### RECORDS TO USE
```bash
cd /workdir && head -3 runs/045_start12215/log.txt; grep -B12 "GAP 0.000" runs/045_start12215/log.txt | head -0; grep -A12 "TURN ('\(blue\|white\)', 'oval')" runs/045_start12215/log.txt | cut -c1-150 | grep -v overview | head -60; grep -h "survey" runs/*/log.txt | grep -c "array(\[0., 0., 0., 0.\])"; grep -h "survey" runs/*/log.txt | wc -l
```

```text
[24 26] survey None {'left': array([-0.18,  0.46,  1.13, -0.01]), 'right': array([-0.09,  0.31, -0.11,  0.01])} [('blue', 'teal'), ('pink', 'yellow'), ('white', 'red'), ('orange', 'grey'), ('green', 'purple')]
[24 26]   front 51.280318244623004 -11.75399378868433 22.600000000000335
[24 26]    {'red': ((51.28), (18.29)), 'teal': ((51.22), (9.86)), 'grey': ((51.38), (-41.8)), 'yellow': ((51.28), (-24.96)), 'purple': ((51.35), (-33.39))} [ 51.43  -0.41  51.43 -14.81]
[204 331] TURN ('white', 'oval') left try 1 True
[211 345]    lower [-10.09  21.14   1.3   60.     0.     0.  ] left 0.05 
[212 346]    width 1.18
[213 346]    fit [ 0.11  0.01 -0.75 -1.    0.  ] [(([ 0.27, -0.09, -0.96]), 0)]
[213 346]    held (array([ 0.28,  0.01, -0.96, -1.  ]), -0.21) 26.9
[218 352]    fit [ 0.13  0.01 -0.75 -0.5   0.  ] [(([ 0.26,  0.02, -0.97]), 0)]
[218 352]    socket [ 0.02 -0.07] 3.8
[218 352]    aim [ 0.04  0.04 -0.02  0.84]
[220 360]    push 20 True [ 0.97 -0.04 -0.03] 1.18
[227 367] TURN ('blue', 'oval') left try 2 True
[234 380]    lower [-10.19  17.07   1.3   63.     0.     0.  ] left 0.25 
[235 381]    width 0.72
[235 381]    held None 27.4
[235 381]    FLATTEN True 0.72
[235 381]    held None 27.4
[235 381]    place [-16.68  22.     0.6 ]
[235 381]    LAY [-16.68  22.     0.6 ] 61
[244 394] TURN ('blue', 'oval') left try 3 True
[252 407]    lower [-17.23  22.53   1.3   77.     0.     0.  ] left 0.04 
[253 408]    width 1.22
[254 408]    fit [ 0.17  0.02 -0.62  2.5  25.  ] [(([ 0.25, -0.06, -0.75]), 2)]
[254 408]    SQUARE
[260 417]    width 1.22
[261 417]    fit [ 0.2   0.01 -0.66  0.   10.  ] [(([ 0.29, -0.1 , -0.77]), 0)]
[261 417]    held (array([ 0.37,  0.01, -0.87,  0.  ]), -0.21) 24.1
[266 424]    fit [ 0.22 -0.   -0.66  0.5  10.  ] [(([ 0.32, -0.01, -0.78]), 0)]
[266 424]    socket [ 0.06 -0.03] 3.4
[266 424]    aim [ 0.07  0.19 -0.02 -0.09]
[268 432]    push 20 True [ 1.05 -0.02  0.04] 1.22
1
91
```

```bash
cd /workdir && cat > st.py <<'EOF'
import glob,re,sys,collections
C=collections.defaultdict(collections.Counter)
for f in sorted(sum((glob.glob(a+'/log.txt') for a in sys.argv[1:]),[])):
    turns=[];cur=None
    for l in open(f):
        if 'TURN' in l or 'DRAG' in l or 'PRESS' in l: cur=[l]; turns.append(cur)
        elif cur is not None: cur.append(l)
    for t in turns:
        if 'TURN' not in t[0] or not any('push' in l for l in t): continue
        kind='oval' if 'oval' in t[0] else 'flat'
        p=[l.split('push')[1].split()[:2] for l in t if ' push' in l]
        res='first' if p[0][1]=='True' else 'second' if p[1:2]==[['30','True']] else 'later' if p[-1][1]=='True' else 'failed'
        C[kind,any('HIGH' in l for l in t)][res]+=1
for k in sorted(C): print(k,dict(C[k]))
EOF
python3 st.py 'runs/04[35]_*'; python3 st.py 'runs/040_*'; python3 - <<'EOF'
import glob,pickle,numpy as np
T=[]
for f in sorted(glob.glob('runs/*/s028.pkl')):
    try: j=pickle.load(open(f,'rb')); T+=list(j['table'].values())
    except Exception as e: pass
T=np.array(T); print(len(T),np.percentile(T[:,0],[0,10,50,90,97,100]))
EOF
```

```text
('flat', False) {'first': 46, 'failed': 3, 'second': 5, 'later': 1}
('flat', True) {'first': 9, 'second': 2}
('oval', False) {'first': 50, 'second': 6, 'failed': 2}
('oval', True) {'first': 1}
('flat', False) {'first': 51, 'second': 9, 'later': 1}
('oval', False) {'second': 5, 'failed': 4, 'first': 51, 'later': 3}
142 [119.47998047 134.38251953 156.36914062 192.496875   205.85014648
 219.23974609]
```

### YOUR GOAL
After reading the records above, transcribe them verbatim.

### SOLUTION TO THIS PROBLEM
```bash
cd /workdir && head -3 runs/045_start12215/log.txt; grep -B12 "GAP 0.000" runs/045_start12215/log.txt | head -0; grep -A12 "TURN ('\(blue\|white\)', 'oval')" runs/045_start12215/log.txt | cut -c1-150 | grep -v overview | head -60; grep -h "survey" runs/*/log.txt | grep -c "array(\[0., 0., 0., 0.\])"; grep -h "survey" runs/*/log.txt | wc -l
```

```text
[24 26] survey None {'left': array([-0.18,  0.46,  1.13, -0.01]), 'right': array([-0.09,  0.31, -0.11,  0.01])} [('blue', 'teal'), ('pink', 'yellow'), ('white', 'red'), ('orange', 'grey'), ('green', 'purple')]
[24 26]   front 51.280318244623004 -11.75399378868433 22.600000000000335
[24 26]    {'red': ((51.28), (18.29)), 'teal': ((51.22), (9.86)), 'grey': ((51.38), (-41.8)), 'yellow': ((51.28), (-24.96)), 'purple': ((51.35), (-33.39))} [ 51.43  -0.41  51.43 -14.81]
[204 331] TURN ('white', 'oval') left try 1 True
[211 345]    lower [-10.09  21.14   1.3   60.     0.     0.  ] left 0.05 
[212 346]    width 1.18
[213 346]    fit [ 0.11  0.01 -0.75 -1.    0.  ] [(([ 0.27, -0.09, -0.96]), 0)]
[213 346]    held (array([ 0.28,  0.01, -0.96, -1.  ]), -0.21) 26.9
[218 352]    fit [ 0.13  0.01 -0.75 -0.5   0.  ] [(([ 0.26,  0.02, -0.97]), 0)]
[218 352]    socket [ 0.02 -0.07] 3.8
[218 352]    aim [ 0.04  0.04 -0.02  0.84]
[220 360]    push 20 True [ 0.97 -0.04 -0.03] 1.18
[227 367] TURN ('blue', 'oval') left try 2 True
[234 380]    lower [-10.19  17.07   1.3   63.     0.     0.  ] left 0.25 
[235 381]    width 0.72
[235 381]    held None 27.4
[235 381]    FLATTEN True 0.72
[235 381]    held None 27.4
[235 381]    place [-16.68  22.     0.6 ]
[235 381]    LAY [-16.68  22.     0.6 ] 61
[244 394] TURN ('blue', 'oval') left try 3 True
[252 407]    lower [-17.23  22.53   1.3   77.     0.     0.  ] left 0.04 
[253 408]    width 1.22
[254 408]    fit [ 0.17  0.02 -0.62  2.5  25.  ] [(([ 0.25, -0.06, -0.75]), 2)]
[254 408]    SQUARE
[260 417]    width 1.22
[261 417]    fit [ 0.2   0.01 -0.66  0.   10.  ] [(([ 0.29, -0.1 , -0.77]), 0)]
[261 417]    held (array([ 0.37,  0.01, -0.87,  0.  ]), -0.21) 24.1
[266 424]    fit [ 0.22 -0.   -0.66  0.5  10.  ] [(([ 0.32, -0.01, -0.78]), 0)]
[266 424]    socket [ 0.06 -0.03] 3.4
[266 424]    aim [ 0.07  0.19 -0.02 -0.09]
[268 432]    push 20 True [ 1.05 -0.02  0.04] 1.22
1
91
```

```bash
cd /workdir && cat > st.py <<'EOF'
import glob,re,sys,collections
C=collections.defaultdict(collections.Counter)
for f in sorted(sum((glob.glob(a+'/log.txt') for a in sys.argv[1:]),[])):
    turns=[];cur=None
    for l in open(f):
        if 'TURN' in l or 'DRAG' in l or 'PRESS' in l: cur=[l]; turns.append(cur)
        elif cur is not None: cur.append(l)
    for t in turns:
        if 'TURN' not in t[0] or not any('push' in l for l in t): continue
        kind='oval' if 'oval' in t[0] else 'flat'
        p=[l.split('push')[1].split()[:2] for l in t if ' push' in l]
        res='first' if p[0][1]=='True' else 'second' if p[1:2]==[['30','True']] else 'later' if p[-1][1]=='True' else 'failed'
        C[kind,any('HIGH' in l for l in t)][res]+=1
for k in sorted(C): print(k,dict(C[k]))
EOF
python3 st.py 'runs/04[35]_*'; python3 st.py 'runs/040_*'; python3 - <<'EOF'
import glob,pickle,numpy as np
T=[]
for f in sorted(glob.glob('runs/*/s028.pkl')):
    try: j=pickle.load(open(f,'rb')); T+=list(j['table'].values())
    except Exception as e: pass
T=np.array(T); print(len(T),np.percentile(T[:,0],[0,10,50,90,97,100]))
EOF
```

```text
('flat', False) {'first': 46, 'failed': 3, 'second': 5, 'later': 1}
('flat', True) {'first': 9, 'second': 2}
('oval', False) {'first': 50, 'second': 6, 'failed': 2}
('oval', True) {'first': 1}
('flat', False) {'first': 51, 'second': 9, 'later': 1}
('oval', False) {'second': 5, 'failed': 4, 'first': 51, 'later': 3}
142 [119.47998047 134.38251953 156.36914062 192.496875   205.85014648
 219.23974609]
```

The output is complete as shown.